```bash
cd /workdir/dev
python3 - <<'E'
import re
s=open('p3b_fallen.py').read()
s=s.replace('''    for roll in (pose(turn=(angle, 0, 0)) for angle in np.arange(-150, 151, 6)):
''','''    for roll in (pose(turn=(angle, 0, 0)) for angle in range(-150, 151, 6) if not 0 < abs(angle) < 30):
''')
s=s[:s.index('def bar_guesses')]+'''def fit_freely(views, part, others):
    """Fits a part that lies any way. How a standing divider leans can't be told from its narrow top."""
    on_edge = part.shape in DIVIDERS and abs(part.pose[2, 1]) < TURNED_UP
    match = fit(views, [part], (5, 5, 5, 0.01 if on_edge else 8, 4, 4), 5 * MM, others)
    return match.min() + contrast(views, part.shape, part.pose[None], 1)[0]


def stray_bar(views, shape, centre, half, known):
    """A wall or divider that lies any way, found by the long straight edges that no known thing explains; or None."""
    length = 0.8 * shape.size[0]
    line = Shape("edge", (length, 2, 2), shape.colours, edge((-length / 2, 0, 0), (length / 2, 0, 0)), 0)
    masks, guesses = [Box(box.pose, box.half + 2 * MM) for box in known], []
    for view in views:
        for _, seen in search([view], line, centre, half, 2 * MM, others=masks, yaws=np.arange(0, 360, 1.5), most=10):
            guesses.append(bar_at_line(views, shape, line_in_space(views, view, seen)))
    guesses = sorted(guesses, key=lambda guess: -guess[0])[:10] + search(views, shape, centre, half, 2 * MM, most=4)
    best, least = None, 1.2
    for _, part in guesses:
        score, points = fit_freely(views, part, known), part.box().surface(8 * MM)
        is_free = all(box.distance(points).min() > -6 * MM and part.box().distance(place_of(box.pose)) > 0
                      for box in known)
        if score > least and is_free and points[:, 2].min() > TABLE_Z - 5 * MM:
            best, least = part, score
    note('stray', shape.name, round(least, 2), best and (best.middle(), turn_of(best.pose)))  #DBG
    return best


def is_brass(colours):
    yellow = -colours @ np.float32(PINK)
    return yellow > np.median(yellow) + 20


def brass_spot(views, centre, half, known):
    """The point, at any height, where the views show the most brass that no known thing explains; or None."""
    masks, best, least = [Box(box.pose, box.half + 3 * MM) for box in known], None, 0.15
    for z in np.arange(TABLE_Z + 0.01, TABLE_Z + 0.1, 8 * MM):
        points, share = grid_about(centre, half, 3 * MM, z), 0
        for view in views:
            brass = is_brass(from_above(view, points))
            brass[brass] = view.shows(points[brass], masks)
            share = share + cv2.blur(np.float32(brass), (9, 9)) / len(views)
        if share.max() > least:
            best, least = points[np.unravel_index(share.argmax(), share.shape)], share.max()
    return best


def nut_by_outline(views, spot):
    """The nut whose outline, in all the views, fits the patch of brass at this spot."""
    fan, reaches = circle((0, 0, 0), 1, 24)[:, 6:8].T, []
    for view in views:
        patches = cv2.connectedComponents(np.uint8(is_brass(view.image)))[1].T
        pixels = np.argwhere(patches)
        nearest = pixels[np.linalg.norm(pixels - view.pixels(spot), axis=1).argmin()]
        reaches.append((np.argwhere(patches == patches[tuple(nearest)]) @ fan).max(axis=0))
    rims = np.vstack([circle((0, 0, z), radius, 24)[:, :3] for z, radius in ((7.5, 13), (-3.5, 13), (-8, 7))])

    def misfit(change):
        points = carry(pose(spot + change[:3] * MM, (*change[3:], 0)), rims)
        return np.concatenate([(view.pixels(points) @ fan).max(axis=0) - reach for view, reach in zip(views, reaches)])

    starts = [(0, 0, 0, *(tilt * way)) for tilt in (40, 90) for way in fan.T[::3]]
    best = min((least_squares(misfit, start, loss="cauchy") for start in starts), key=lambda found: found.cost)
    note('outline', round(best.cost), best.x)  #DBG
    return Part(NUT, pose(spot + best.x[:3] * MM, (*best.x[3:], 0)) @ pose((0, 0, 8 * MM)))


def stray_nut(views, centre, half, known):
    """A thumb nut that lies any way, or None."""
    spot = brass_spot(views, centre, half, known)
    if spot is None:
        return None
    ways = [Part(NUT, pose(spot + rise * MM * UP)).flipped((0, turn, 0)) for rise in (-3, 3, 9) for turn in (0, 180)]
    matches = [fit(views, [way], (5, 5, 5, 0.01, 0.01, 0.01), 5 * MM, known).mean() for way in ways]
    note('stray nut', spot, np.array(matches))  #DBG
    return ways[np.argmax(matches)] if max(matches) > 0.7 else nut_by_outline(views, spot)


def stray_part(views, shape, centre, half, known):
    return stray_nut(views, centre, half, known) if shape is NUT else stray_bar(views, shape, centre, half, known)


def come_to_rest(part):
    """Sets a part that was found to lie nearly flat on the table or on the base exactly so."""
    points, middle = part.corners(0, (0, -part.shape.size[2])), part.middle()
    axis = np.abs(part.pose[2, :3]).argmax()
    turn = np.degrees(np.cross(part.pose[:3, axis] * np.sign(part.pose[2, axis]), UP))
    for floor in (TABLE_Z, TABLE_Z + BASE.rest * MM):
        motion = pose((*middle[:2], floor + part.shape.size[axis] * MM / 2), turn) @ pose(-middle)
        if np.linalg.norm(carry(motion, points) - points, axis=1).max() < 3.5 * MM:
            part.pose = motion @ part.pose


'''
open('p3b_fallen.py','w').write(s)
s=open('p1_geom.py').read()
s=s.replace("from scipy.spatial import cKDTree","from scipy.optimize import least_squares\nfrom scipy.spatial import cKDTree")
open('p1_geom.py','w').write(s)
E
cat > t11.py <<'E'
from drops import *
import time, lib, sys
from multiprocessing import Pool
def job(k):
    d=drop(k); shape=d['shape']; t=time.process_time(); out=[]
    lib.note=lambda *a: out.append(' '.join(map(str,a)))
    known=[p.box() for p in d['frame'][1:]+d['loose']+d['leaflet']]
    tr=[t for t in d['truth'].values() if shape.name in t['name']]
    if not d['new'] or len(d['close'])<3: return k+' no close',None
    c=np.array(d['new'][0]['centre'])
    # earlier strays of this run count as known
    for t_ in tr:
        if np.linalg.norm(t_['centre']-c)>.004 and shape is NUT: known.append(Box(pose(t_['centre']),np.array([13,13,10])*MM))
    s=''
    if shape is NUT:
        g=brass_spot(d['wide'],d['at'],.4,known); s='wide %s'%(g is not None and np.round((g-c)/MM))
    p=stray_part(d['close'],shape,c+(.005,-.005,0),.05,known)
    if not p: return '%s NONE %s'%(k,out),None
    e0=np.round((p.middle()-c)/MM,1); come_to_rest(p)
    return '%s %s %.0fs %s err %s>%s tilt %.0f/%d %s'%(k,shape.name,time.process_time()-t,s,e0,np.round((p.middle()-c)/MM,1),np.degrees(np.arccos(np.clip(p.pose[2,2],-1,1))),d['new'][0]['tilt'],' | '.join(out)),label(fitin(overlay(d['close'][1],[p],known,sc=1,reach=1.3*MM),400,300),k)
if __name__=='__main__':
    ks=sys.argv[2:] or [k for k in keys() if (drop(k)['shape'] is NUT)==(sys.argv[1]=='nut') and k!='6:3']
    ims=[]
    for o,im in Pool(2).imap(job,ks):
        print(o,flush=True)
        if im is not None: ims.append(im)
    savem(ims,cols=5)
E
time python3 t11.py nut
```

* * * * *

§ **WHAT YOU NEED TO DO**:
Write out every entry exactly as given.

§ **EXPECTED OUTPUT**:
```bash
cd /workdir/dev
python3 - <<'E'
import re
s=open('p3b_fallen.py').read()
s=s.replace('''    for roll in (pose(turn=(angle, 0, 0)) for angle in np.arange(-150, 151, 6)):
''','''    for roll in (pose(turn=(angle, 0, 0)) for angle in range(-150, 151, 6) if not 0 < abs(angle) < 30):
''')
s=s[:s.index('def bar_guesses')]+'''def fit_freely(views, part, others):
    """Fits a part that lies any way. How a standing divider leans can't be told from its narrow top."""
    on_edge = part.shape in DIVIDERS and abs(part.pose[2, 1]) < TURNED_UP
    match = fit(views, [part], (5, 5, 5, 0.01 if on_edge else 8, 4, 4), 5 * MM, others)
    return match.min() + contrast(views, part.shape, part.pose[None], 1)[0]


def stray_bar(views, shape, centre, half, known):
    """A wall or divider that lies any way, found by the long straight edges that no known thing explains; or None."""
    length = 0.8 * shape.size[0]
    line = Shape("edge", (length, 2, 2), shape.colours, edge((-length / 2, 0, 0), (length / 2, 0, 0)), 0)
    masks, guesses = [Box(box.pose, box.half + 2 * MM) for box in known], []
    for view in views:
        for _, seen in search([view], line, centre, half, 2 * MM, others=masks, yaws=np.arange(0, 360, 1.5), most=10):
            guesses.append(bar_at_line(views, shape, line_in_space(views, view, seen)))
    guesses = sorted(guesses, key=lambda guess: -guess[0])[:10] + search(views, shape, centre, half, 2 * MM, most=4)
    best, least = None, 1.2
    for _, part in guesses:
        score, points = fit_freely(views, part, known), part.box().surface(8 * MM)
        is_free = all(box.distance(points).min() > -6 * MM and part.box().distance(place_of(box.pose)) > 0
                      for box in known)
        if score > least and is_free and points[:, 2].min() > TABLE_Z - 5 * MM:
            best, least = part, score
    note('stray', shape.name, round(least, 2), best and (best.middle(), turn_of(best.pose)))  #DBG
    return best


def is_brass(colours):
    yellow = -colours @ np.float32(PINK)
    return yellow > np.median(yellow) + 20


def brass_spot(views, centre, half, known):
    """The point, at any height, where the views show the most brass that no known thing explains; or None."""
    masks, best, least = [Box(box.pose, box.half + 3 * MM) for box in known], None, 0.15
    for z in np.arange(TABLE_Z + 0.01, TABLE_Z + 0.1, 8 * MM):
        points, share = grid_about(centre, half, 3 * MM, z), 0
        for view in views:
            brass = is_brass(from_above(view, points))
            brass[brass] = view.shows(points[brass], masks)
            share = share + cv2.blur(np.float32(brass), (9, 9)) / len(views)
        if share.max() > least:
            best, least = points[np.unravel_index(share.argmax(), share.shape)], share.max()
    return best


def nut_by_outline(views, spot):
    """The nut whose outline, in all the views, fits the patch of brass at this spot."""
    fan, reaches = circle((0, 0, 0), 1, 24)[:, 6:8].T, []
    for view in views:
        patches = cv2.connectedComponents(np.uint8(is_brass(view.image)))[1].T
        pixels = np.argwhere(patches)
        nearest = pixels[np.linalg.norm(pixels - view.pixels(spot), axis=1).argmin()]
        reaches.append((np.argwhere(patches == patches[tuple(nearest)]) @ fan).max(axis=0))
    rims = np.vstack([circle((0, 0, z), radius, 24)[:, :3] for z, radius in ((7.5, 13), (-3.5, 13), (-8, 7))])

    def misfit(change):
        points = carry(pose(spot + change[:3] * MM, (*change[3:], 0)), rims)
        return np.concatenate([(view.pixels(points) @ fan).max(axis=0) - reach for view, reach in zip(views, reaches)])

    starts = [(0, 0, 0, *(tilt * way)) for tilt in (40, 90) for way in fan.T[::3]]
    best = min((least_squares(misfit, start, loss="cauchy") for start in starts), key=lambda found: found.cost)
    note('outline', round(best.cost), best.x)  #DBG
    return Part(NUT, pose(spot + best.x[:3] * MM, (*best.x[3:], 0)) @ pose((0, 0, 8 * MM)))


def stray_nut(views, centre, half, known):
    """A thumb nut that lies any way, or None."""
    spot = brass_spot(views, centre, half, known)
    if spot is None:
        return None
    ways = [Part(NUT, pose(spot + rise * MM * UP)).flipped((0, turn, 0)) for rise in (-3, 3, 9) for turn in (0, 180)]
    matches = [fit(views, [way], (5, 5, 5, 0.01, 0.01, 0.01), 5 * MM, known).mean() for way in ways]
    note('stray nut', spot, np.array(matches))  #DBG
    return ways[np.argmax(matches)] if max(matches) > 0.7 else nut_by_outline(views, spot)


def stray_part(views, shape, centre, half, known):
    return stray_nut(views, centre, half, known) if shape is NUT else stray_bar(views, shape, centre, half, known)


def come_to_rest(part):
    """Sets a part that was found to lie nearly flat on the table or on the base exactly so."""
    points, middle = part.corners(0, (0, -part.shape.size[2])), part.middle()
    axis = np.abs(part.pose[2, :3]).argmax()
    turn = np.degrees(np.cross(part.pose[:3, axis] * np.sign(part.pose[2, axis]), UP))
    for floor in (TABLE_Z, TABLE_Z + BASE.rest * MM):
        motion = pose((*middle[:2], floor + part.shape.size[axis] * MM / 2), turn) @ pose(-middle)
        if np.linalg.norm(carry(motion, points) - points, axis=1).max() < 3.5 * MM:
            part.pose = motion @ part.pose


'''
open('p3b_fallen.py','w').write(s)
s=open('p1_geom.py').read()
s=s.replace("from scipy.spatial import cKDTree","from scipy.optimize import least_squares\nfrom scipy.spatial import cKDTree")
open('p1_geom.py','w').write(s)
E
cat > t11.py <<'E'
from drops import *
import time, lib, sys
from multiprocessing import Pool
def job(k):
    d=drop(k); shape=d['shape']; t=time.process_time(); out=[]
    lib.note=lambda *a: out.append(' '.join(map(str,a)))
    known=[p.box() for p in d['frame'][1:]+d['loose']+d['leaflet']]
    tr=[t for t in d['truth'].values() if shape.name in t['name']]
    if not d['new'] or len(d['close'])<3: return k+' no close',None
    c=np.array(d['new'][0]['centre'])
    # earlier strays of this run count as known
    for t_ in tr:
        if np.linalg.norm(t_['centre']-c)>.004 and shape is NUT: known.append(Box(pose(t_['centre']),np.array([13,13,10])*MM))
    s=''
    if shape is NUT:
        g=brass_spot(d['wide'],d['at'],.4,known); s='wide %s'%(g is not None and np.round((g-c)/MM))
    p=stray_part(d['close'],shape,c+(.005,-.005,0),.05,known)
    if not p: return '%s NONE %s'%(k,out),None
    e0=np.round((p.middle()-c)/MM,1); come_to_rest(p)
    return '%s %s %.0fs %s err %s>%s tilt %.0f/%d %s'%(k,shape.name,time.process_time()-t,s,e0,np.round((p.middle()-c)/MM,1),np.degrees(np.arccos(np.clip(p.pose[2,2],-1,1))),d['new'][0]['tilt'],' | '.join(out)),label(fitin(overlay(d['close'][1],[p],known,sc=1,reach=1.3*MM),400,300),k)
if __name__=='__main__':
    ks=sys.argv[2:] or [k for k in keys() if (drop(k)['shape'] is NUT)==(sys.argv[1]=='nut') and k!='6:3']
    ims=[]
    for o,im in Pool(2).imap(job,ks):
        print(o,flush=True)
        if im is not None: ims.append(im)
    savem(ims,cols=5)
E
time python3 t11.py nut
```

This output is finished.